What first caught my attention in Buku Sarkar’s Not Quite a Disaster After All, was its front cover – a photo of a person lounging on a bed. We do not see their face, what we see instead is a pair of naked legs, clothes strewn about on the floor, and a view of the city through a partly-open window. Even though there’s a clear view of skyscrapers and cars lined on the road, what struck me the most about the photo was its bareness. No socks or pants adorn the legs, the window lacks any curtains, the bed is covered with a modest white bedspread, the walls are peeling off, and the clothes on the floor are not particularly glamorous.
You do not see covers like this very often, at least not on books published in India.
The bareness in the prose very closely resembles that of the photograph on the front cover. Anjali and Anita, friends and Sarkar’s two protagonists, are two Indian women living in America. Anjali, carefree and unmarried, lives in New York City whereas Anita, a frazzled wife and mother, lives in the suburbs of Ohio. The two, wildly different from each, find resemblances in the undoing of their lives. Like the photograph on the front cover, the austereness of their individual lives are laid bare as we follow them across years and continents.
Entanglements and freedoms
The book – I am not sure if I can call it a novel – opens with Anjali’s childhood in Calcutta. It is made abundantly clear that Anjali is a child of wealthy parents – both of them have high-paying jobs, the house is tastefully and expensively decorated, rows of servants attend to its occupants, and vacations mean leisurely trips to Europe. Anjali is adequately loved, as is proven by the pencil cases brought from Japan and a gift of cans of Coca-Cola.
While the former invites scrutiny of her classmates that makes her realise she is “different”, the latter puts her in a conundrum when an opportunity arises for her to share a can of soft drink with a cousin. On a trip with her parents to Switzerland, the child witnesses a couple kissing in public and realises that such freedom is something “fundamentally missing” from her life. The strange juxtaposition of privilege and unbelonging follows Anjali, and the text, till we see the last of her.
Meanwhile, we meet Anita after she has left her husband. Not for good, but to find a job in a city while her husband focusses on his writing. We don’t know anything about Anita’s childhood or how she met her husband, Mark. We find her quite literally in the middle of movement – fidgety and unsure of herself – walking along a street and looking at shop windows.
When she spots a dress she can “potentially wear”, a seemingly ordinary shopping experience turns into a looking glass that reflects the unadorned, unbearable truths about her marriage – that she was married to a chauvinist, who constantly patronised her in his “wonderfully gentle and inspiring ways”. From her Indian eating habits to her reaction to New Yorker magazine articles, nothing was beyond scrutiny or criticism for her husband.
After Anjali moves to New York City in search of the ephemeral freedom of her childhood, she gets into a relationship with Shane, a bartender – the kind her family in India would disapprove of, which is why he makes for an ideal mate. But can such a relationship ever endure one’s personal inhibitions and ambitions? No, Anjali finds out.

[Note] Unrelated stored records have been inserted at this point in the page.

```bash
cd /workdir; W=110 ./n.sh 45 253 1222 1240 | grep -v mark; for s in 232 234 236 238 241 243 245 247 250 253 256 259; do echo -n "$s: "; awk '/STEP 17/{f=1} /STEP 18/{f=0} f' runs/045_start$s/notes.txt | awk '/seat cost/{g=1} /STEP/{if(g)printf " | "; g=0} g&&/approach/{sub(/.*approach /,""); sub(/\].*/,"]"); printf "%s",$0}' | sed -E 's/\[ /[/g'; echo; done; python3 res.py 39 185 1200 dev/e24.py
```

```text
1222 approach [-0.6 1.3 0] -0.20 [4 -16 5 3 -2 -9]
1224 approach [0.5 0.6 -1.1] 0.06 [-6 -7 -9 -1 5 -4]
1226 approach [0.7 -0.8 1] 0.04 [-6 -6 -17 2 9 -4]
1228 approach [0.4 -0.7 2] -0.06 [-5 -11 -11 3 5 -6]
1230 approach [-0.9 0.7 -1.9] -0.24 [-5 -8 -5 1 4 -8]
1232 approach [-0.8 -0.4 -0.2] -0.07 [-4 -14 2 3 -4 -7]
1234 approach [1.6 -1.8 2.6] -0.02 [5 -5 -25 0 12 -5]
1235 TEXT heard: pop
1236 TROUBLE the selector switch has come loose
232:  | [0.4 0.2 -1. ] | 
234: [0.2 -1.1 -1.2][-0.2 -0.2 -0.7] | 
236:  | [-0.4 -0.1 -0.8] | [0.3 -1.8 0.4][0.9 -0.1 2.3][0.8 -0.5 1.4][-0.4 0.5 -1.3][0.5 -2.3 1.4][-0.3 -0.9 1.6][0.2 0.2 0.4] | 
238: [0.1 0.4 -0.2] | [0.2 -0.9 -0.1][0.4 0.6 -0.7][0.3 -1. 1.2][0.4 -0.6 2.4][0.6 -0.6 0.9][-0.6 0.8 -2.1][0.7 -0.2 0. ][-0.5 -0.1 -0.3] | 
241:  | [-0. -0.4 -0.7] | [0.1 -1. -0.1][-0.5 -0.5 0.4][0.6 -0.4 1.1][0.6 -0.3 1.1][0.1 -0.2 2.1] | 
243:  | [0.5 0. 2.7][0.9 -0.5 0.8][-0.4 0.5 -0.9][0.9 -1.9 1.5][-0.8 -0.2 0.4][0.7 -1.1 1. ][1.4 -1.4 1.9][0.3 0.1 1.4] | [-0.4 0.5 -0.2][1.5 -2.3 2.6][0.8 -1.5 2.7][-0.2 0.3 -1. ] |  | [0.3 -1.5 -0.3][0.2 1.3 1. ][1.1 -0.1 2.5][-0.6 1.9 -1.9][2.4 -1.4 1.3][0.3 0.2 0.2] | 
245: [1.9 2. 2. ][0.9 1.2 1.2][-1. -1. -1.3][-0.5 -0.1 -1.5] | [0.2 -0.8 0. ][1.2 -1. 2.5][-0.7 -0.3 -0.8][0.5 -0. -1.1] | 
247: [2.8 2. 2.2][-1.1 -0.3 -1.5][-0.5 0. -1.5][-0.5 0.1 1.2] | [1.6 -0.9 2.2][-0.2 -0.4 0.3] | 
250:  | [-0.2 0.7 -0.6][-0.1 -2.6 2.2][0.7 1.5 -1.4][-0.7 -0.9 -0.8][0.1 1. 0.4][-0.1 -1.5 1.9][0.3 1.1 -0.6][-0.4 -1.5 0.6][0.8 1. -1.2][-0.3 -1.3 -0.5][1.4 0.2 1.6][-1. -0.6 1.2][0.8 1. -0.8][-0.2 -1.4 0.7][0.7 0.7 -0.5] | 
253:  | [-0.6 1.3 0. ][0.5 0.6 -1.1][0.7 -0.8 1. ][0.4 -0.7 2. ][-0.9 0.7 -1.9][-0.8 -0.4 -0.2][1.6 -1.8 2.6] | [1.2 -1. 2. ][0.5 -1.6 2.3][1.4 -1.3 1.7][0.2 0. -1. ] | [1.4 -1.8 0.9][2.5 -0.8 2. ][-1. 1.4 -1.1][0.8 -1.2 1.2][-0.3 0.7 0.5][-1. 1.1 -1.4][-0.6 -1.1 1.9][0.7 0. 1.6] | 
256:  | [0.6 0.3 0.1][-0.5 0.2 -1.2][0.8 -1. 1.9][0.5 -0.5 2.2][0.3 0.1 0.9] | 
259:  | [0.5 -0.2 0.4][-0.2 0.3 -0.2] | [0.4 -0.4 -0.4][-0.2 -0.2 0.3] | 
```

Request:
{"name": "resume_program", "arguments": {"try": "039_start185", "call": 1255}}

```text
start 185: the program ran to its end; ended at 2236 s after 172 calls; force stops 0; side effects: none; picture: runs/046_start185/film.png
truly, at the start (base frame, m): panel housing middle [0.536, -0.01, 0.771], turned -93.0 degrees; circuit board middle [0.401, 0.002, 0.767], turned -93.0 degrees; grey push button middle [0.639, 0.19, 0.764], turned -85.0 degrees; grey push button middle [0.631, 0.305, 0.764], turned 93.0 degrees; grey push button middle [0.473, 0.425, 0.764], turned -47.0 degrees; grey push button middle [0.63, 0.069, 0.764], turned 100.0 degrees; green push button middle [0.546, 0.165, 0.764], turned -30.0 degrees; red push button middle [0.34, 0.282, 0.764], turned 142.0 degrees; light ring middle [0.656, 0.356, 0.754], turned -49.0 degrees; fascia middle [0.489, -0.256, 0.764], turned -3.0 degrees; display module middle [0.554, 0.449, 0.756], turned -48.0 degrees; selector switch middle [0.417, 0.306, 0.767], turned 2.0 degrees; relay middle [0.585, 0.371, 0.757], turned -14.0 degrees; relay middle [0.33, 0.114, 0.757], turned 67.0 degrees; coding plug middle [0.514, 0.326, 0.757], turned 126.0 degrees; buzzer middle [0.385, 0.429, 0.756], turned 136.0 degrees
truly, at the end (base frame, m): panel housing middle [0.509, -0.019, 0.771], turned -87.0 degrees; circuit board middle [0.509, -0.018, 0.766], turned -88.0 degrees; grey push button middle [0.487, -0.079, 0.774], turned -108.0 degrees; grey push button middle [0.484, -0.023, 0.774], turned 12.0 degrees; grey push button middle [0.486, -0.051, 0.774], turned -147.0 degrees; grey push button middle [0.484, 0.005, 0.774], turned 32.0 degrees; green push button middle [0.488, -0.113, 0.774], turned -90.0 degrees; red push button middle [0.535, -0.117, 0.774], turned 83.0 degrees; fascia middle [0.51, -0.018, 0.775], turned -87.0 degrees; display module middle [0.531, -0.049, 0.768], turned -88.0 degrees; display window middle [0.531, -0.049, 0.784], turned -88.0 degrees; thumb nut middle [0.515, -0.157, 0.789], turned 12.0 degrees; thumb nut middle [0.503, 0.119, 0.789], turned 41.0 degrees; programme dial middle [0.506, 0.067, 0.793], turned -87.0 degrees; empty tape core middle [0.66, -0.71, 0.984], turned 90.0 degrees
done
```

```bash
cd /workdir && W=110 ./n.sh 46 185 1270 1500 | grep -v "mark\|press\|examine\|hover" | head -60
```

Shane’s mostly-zen demeanour is understood by Anjali as a lack of “passion and fierceness”, in direct contrast to the “qualities” she is made of – always ready to fight and have her voice heard, as a child in the company of her nine cousins in Calcutta and later as a 40-something writer who micromanages her own book launch event.
Anita, in the meantime, tries to make peace with herself, as a mother and wife, as she ventures back into corporate life and the promises of New York City where she had met Anjali many years ago and has returned to in search of a job, selfhood, and lost libido.
Femininity between the lines
The six vignettes in the book are interconnected though not interdependent – you would be able to make sense of each’s individual crisis even if you decide not to read the chapters serially (not that I recommend it). This speaks favourably of Sarkar’s writing – she has deftly captured the anxieties that her protagonists face in each stage of their lives.
Another aspect that struck me about the book was how feminine it is. The first instance of sexual abuse, a well-fitting outfit offering much-needed confidence, the solace of female friendships. Sarkar is also a photographer who often photographs herself in her private spaces. The protagonists of Sarkar’s fiction are in many ways like Sarkar in these photographs – they offer glimpses of their lives but do not fully let you in and are always remarkably aware of their limitations and strengths.
The verdict is in the title. Sarkar’s first book is not quite a disaster, far from it. In fact, Not Quite a Disaster After All is made memorable by its evocative prose, wry humour, and fine dissection of feminine afflictions.
Not Quite a Disaster After All, Buku Sarkar, HarperCollins.